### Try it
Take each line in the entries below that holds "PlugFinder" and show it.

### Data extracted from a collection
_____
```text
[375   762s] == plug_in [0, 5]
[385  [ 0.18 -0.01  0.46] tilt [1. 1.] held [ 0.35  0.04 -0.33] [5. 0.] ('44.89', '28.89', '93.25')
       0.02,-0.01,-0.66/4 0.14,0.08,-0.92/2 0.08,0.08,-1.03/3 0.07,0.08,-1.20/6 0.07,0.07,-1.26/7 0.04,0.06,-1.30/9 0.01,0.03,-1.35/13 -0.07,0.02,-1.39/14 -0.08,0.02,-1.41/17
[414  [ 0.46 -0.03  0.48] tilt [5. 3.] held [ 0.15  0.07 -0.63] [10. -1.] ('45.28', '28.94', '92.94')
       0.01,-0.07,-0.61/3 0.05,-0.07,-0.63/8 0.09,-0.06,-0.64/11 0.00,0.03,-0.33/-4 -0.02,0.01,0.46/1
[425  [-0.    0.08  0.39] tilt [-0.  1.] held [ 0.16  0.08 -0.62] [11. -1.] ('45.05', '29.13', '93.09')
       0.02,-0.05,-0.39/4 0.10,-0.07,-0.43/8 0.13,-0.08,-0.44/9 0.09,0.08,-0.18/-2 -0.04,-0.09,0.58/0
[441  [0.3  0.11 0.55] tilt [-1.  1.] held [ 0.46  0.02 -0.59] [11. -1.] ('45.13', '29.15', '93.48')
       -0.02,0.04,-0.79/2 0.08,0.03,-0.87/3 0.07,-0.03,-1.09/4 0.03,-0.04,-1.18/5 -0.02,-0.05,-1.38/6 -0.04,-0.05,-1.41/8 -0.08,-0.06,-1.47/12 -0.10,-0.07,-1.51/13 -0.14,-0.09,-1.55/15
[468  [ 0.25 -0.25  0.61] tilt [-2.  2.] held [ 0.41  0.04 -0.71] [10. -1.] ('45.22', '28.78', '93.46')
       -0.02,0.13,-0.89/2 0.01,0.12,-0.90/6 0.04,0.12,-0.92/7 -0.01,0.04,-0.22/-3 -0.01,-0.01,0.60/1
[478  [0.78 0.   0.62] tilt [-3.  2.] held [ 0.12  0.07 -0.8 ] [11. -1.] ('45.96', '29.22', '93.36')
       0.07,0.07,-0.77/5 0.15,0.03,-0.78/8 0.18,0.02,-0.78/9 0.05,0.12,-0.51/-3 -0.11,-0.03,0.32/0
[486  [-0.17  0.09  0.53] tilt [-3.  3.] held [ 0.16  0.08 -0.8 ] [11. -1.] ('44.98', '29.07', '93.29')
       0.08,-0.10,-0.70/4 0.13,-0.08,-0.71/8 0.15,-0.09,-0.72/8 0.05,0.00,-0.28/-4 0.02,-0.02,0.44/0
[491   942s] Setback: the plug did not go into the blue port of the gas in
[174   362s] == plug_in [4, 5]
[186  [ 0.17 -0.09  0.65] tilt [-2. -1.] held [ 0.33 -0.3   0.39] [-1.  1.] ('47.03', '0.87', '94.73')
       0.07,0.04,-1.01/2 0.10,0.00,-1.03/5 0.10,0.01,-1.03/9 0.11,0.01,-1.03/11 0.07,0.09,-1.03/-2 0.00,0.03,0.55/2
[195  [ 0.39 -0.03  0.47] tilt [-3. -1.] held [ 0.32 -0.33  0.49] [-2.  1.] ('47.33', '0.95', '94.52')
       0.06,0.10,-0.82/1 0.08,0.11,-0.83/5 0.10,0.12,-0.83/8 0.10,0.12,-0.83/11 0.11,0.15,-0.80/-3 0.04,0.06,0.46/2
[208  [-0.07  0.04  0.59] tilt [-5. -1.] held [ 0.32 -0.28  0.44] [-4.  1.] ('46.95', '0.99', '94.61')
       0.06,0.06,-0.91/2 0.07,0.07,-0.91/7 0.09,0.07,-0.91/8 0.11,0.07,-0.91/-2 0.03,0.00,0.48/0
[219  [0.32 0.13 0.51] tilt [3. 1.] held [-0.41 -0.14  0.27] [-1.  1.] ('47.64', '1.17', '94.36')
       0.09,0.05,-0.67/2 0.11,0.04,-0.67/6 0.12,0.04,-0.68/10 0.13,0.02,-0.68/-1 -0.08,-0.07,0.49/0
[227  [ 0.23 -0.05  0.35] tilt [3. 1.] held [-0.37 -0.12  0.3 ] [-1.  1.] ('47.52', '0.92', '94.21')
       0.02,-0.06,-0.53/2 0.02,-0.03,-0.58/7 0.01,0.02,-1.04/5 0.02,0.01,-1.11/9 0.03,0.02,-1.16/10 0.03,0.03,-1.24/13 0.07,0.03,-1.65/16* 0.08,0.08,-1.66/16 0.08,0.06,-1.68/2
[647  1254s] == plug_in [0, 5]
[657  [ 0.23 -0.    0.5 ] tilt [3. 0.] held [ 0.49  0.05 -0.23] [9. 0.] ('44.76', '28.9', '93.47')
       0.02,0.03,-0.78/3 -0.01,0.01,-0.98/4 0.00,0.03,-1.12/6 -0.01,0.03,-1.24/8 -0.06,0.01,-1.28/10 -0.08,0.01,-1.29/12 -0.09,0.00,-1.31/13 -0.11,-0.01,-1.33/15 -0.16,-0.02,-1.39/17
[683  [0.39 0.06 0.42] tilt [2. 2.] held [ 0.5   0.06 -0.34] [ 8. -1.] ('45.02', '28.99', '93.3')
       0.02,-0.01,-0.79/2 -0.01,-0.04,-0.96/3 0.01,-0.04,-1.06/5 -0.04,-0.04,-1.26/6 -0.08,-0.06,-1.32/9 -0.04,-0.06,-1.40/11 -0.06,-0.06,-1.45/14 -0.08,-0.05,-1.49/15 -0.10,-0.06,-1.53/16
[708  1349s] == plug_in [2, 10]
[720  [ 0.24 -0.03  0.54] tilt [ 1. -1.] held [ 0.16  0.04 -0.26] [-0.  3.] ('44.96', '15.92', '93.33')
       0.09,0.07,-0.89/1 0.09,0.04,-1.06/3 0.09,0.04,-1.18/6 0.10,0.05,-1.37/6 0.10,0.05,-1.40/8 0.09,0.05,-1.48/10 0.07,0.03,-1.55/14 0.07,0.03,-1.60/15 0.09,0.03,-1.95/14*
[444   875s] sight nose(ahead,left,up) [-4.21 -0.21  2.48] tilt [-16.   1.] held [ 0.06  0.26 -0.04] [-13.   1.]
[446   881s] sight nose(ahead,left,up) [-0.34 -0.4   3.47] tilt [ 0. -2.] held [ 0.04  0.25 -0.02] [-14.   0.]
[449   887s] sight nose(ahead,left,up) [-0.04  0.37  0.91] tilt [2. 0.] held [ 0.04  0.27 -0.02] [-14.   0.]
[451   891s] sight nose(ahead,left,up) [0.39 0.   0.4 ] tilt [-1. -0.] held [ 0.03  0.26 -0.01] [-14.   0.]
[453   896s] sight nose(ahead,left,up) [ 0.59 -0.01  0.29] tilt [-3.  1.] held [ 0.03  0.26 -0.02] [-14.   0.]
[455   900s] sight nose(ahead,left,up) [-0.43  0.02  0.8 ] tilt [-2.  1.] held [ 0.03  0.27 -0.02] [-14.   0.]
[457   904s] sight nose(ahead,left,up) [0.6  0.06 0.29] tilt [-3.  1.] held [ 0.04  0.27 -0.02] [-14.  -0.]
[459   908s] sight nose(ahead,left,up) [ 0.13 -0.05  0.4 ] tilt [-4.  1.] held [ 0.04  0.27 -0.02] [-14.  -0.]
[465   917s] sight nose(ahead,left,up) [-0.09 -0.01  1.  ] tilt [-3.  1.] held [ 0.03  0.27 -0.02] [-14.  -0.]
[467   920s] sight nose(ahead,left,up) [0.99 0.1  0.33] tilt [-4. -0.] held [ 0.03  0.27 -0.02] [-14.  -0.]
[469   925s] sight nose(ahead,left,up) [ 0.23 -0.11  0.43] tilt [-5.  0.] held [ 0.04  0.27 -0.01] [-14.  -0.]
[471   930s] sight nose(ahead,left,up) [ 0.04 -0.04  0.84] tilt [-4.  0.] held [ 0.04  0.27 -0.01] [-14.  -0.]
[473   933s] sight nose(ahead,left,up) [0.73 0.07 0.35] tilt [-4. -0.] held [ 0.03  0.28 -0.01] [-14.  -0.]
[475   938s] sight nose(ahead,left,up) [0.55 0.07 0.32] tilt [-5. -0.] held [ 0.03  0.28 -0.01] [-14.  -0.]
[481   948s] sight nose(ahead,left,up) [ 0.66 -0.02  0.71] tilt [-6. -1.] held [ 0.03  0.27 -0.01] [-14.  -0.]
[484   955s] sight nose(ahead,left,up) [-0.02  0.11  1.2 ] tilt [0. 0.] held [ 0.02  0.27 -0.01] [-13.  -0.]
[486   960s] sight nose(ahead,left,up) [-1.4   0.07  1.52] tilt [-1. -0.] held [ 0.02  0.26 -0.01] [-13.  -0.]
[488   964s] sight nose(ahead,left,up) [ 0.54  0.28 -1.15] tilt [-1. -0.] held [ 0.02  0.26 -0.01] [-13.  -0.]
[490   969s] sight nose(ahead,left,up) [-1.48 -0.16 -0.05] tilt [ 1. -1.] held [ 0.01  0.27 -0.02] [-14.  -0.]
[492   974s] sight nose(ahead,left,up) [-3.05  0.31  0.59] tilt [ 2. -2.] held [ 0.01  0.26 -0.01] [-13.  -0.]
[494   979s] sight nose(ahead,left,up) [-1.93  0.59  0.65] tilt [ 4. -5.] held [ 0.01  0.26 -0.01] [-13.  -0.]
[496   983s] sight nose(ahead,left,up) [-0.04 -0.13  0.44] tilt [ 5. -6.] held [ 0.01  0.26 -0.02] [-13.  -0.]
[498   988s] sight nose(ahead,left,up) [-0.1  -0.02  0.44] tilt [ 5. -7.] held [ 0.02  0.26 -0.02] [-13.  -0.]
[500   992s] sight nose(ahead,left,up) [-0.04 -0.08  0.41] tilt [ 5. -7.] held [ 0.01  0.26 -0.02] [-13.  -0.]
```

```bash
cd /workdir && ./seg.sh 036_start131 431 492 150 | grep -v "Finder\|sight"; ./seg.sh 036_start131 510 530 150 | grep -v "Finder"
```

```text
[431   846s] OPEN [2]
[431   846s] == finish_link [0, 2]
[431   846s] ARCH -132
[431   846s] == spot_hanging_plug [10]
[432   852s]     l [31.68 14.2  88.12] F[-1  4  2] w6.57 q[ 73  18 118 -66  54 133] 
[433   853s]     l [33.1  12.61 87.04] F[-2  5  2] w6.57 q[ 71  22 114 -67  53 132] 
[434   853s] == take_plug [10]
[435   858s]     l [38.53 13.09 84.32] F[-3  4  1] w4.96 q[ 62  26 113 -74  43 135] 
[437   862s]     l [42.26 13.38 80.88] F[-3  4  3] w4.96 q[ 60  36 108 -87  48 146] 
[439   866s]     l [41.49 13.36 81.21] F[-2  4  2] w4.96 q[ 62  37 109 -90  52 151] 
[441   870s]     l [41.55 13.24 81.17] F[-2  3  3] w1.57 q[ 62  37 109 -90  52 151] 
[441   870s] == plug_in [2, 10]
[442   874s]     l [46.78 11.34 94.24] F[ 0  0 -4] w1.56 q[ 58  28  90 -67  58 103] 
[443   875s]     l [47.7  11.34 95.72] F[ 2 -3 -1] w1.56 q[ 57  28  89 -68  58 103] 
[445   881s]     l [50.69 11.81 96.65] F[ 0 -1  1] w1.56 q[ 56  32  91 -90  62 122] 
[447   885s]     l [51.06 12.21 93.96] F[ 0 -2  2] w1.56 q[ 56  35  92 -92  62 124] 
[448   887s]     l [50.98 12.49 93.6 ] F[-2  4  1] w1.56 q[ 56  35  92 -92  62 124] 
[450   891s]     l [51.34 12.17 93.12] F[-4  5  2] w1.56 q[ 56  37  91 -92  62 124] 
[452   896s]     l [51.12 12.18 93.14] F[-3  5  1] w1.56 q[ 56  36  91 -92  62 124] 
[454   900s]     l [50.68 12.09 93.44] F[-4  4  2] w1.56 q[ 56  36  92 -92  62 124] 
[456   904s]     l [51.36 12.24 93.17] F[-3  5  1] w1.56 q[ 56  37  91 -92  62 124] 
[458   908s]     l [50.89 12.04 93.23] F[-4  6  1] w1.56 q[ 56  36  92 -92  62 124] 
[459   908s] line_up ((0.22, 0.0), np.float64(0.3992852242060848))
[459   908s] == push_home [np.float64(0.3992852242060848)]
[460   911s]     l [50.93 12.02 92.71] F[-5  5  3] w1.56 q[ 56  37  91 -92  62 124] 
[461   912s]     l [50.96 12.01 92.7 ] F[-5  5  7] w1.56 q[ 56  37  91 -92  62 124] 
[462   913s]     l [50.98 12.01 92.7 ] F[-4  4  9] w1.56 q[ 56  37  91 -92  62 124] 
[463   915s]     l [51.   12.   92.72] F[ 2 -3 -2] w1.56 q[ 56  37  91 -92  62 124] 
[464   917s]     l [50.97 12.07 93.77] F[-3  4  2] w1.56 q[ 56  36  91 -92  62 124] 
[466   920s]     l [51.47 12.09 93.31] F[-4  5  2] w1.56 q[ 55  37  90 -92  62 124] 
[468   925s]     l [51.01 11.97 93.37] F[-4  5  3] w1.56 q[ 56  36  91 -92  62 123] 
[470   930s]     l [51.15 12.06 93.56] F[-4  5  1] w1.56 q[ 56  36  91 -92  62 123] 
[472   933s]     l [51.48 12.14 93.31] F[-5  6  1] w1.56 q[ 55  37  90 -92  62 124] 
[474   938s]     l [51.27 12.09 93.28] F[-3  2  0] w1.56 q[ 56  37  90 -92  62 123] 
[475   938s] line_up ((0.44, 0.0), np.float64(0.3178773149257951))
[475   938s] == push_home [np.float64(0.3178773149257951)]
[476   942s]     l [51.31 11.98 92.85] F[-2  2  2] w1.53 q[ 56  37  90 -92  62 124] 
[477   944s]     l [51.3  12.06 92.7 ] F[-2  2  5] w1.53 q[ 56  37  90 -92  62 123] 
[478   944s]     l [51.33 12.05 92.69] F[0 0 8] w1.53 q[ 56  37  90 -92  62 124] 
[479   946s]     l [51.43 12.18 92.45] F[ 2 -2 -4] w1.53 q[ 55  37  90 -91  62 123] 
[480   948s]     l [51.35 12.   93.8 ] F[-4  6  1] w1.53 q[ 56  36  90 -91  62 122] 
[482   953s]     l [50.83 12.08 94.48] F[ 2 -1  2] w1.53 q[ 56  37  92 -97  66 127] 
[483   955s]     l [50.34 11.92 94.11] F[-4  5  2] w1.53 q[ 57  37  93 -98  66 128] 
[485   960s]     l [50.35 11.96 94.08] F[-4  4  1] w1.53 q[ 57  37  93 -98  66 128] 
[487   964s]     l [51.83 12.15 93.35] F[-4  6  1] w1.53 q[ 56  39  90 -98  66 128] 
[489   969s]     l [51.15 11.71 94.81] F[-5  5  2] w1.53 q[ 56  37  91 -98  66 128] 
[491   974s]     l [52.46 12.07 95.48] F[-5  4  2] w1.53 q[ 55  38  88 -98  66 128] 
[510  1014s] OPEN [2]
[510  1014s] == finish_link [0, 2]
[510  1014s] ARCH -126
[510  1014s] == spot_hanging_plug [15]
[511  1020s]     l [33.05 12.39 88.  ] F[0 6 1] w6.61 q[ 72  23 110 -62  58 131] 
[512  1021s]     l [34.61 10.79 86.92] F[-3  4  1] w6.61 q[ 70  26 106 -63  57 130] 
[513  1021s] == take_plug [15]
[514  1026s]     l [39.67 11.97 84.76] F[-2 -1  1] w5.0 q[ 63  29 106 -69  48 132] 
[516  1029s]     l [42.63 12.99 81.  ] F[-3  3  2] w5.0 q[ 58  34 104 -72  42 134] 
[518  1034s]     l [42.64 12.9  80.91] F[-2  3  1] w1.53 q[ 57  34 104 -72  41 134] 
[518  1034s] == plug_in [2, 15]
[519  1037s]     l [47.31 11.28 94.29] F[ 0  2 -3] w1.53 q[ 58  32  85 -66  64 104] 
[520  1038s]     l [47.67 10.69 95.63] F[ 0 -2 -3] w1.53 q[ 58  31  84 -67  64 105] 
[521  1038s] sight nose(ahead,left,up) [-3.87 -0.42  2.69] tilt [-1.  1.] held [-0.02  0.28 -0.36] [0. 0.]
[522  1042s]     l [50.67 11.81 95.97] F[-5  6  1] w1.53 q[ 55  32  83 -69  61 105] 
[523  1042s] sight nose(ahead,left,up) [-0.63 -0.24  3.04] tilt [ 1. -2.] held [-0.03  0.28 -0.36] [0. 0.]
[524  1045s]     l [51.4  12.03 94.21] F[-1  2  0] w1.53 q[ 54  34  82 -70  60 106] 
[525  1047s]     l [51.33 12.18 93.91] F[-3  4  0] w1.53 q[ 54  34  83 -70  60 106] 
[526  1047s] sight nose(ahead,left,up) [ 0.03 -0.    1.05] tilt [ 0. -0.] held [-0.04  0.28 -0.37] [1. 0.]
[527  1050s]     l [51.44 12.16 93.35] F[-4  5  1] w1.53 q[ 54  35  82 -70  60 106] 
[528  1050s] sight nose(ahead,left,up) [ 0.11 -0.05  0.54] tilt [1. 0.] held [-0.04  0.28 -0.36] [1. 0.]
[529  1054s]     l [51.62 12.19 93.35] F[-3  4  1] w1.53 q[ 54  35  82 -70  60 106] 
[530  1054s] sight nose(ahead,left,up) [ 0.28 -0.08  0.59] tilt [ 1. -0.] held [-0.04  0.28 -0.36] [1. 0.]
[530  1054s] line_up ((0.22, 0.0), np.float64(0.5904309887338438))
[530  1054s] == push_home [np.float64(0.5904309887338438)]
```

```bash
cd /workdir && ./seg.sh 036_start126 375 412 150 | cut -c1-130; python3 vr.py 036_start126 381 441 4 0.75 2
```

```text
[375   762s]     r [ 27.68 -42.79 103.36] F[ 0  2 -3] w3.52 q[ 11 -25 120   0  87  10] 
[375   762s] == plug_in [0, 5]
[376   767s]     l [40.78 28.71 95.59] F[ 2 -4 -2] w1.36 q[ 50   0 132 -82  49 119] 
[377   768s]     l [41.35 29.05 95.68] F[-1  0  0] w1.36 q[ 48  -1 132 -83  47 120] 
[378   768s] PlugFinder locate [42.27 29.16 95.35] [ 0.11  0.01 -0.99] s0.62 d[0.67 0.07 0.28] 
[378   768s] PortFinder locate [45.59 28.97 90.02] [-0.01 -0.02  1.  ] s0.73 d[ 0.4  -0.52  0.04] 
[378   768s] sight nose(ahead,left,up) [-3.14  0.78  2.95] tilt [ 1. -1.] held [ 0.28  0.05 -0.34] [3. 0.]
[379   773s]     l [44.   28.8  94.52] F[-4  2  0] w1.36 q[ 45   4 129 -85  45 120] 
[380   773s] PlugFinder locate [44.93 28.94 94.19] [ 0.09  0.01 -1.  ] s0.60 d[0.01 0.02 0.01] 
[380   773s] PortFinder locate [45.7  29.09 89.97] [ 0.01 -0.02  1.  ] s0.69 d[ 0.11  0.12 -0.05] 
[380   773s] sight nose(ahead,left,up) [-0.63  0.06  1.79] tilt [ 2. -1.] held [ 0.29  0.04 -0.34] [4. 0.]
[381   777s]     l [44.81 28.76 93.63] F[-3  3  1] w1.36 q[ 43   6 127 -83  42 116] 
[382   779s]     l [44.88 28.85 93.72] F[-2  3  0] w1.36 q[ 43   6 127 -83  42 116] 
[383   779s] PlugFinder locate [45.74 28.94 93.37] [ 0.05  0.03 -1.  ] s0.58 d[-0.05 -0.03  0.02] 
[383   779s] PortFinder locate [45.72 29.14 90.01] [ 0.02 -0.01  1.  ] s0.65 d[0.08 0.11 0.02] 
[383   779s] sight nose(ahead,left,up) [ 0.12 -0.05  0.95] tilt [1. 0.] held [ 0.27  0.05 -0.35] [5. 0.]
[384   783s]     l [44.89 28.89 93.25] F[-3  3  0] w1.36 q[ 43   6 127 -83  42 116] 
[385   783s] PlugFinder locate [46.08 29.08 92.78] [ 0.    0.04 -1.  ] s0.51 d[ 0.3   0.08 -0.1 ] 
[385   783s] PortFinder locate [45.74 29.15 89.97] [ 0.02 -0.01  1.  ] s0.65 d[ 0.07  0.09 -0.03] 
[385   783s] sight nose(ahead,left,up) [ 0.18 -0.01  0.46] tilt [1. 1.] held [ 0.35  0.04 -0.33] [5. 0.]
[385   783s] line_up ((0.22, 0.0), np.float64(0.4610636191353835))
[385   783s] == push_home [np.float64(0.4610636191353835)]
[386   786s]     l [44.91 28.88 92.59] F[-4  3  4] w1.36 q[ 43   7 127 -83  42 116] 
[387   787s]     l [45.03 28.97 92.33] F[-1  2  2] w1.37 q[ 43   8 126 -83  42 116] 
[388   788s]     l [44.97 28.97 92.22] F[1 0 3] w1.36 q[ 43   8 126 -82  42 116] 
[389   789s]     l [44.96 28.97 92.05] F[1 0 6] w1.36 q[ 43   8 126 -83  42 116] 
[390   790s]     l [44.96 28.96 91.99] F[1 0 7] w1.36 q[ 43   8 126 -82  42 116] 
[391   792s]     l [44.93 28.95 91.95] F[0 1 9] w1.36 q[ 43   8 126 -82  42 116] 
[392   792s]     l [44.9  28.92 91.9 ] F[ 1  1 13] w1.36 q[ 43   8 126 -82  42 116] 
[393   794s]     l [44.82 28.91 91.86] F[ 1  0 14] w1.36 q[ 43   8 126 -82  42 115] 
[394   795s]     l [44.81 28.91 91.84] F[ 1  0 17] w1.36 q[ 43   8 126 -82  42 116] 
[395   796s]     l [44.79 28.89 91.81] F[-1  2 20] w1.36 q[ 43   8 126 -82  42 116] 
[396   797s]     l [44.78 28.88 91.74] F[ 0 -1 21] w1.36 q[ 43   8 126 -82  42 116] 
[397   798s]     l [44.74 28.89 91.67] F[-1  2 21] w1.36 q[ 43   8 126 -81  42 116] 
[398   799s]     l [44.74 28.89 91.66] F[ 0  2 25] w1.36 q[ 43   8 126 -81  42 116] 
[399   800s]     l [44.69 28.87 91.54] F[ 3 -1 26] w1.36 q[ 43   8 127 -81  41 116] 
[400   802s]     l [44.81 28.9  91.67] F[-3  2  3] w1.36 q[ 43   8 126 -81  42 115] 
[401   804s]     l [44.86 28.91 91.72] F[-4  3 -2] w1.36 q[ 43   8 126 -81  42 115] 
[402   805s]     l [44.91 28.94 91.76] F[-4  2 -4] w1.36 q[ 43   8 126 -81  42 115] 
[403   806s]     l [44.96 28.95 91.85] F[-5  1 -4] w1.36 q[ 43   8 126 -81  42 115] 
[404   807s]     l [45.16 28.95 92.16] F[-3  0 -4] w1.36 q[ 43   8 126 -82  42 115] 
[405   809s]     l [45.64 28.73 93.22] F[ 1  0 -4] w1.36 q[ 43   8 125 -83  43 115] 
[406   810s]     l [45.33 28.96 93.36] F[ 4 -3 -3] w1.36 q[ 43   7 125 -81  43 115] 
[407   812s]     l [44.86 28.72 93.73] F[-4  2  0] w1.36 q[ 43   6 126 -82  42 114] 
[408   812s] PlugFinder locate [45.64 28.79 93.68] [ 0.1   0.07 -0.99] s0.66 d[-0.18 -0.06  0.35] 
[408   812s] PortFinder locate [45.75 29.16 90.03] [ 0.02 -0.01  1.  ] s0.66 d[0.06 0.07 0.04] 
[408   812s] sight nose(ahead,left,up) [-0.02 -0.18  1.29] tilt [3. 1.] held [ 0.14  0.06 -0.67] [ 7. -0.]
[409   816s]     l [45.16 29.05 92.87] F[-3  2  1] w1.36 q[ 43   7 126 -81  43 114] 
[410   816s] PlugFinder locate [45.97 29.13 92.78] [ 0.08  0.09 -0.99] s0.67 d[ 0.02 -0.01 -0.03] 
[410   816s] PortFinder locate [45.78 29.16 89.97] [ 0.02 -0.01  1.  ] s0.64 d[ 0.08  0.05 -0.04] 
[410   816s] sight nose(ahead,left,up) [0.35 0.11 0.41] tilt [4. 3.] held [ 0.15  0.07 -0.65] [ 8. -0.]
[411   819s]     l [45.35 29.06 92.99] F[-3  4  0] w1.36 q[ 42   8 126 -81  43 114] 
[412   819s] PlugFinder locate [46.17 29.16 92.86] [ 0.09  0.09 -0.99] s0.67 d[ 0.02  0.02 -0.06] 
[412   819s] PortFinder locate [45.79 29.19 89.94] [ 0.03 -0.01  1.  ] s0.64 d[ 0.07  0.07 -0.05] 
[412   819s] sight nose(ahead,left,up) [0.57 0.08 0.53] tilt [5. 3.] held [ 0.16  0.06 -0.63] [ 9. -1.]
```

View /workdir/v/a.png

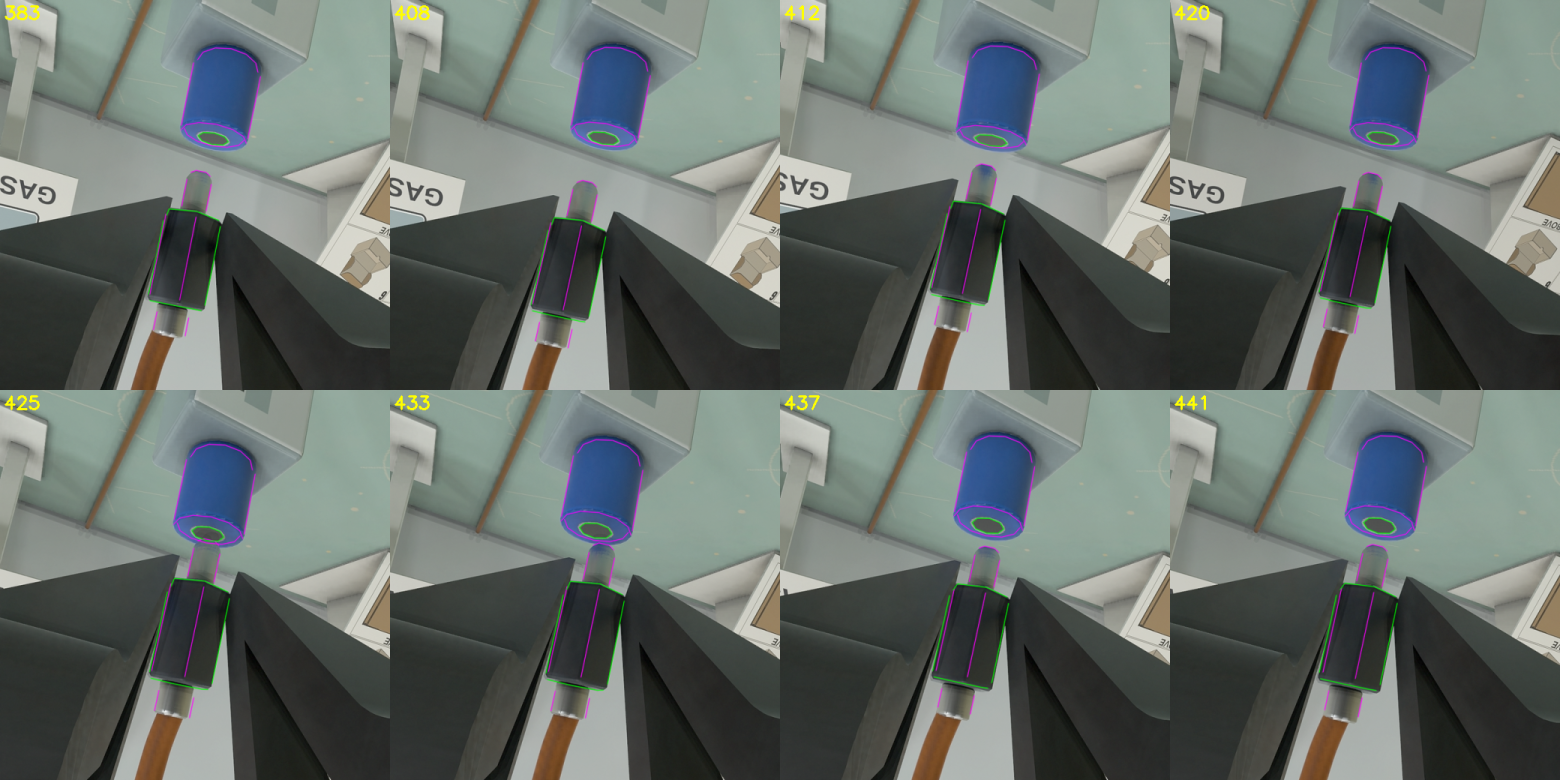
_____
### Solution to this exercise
[378   768s] PlugFinder locate [42.27 29.16 95.35] [ 0.11  0.01 -0.99] s0.62 d[0.67 0.07 0.28] 
[380   773s] PlugFinder locate [44.93 28.94 94.19] [ 0.09  0.01 -1.  ] s0.60 d[0.01 0.02 0.01] 
[383   779s] PlugFinder locate [45.74 28.94 93.37] [ 0.05  0.03 -1.  ] s0.58 d[-0.05 -0.03  0.02] 
[385   783s] PlugFinder locate [46.08 29.08 92.78] [ 0.    0.04 -1.  ] s0.51 d[ 0.3   0.08 -0.1 ] 
[408   812s] PlugFinder locate [45.64 28.79 93.68] [ 0.1   0.07 -0.99] s0.66 d[-0.18 -0.06  0.35] 
[410   816s] PlugFinder locate [45.97 29.13 92.78] [ 0.08  0.09 -0.99] s0.67 d[ 0.02 -0.01 -0.03] 
[412   819s] PlugFinder locate [46.17 29.16 92.86] [ 0.09  0.09 -0.99] s0.67 d[ 0.02  0.02 -0.06] 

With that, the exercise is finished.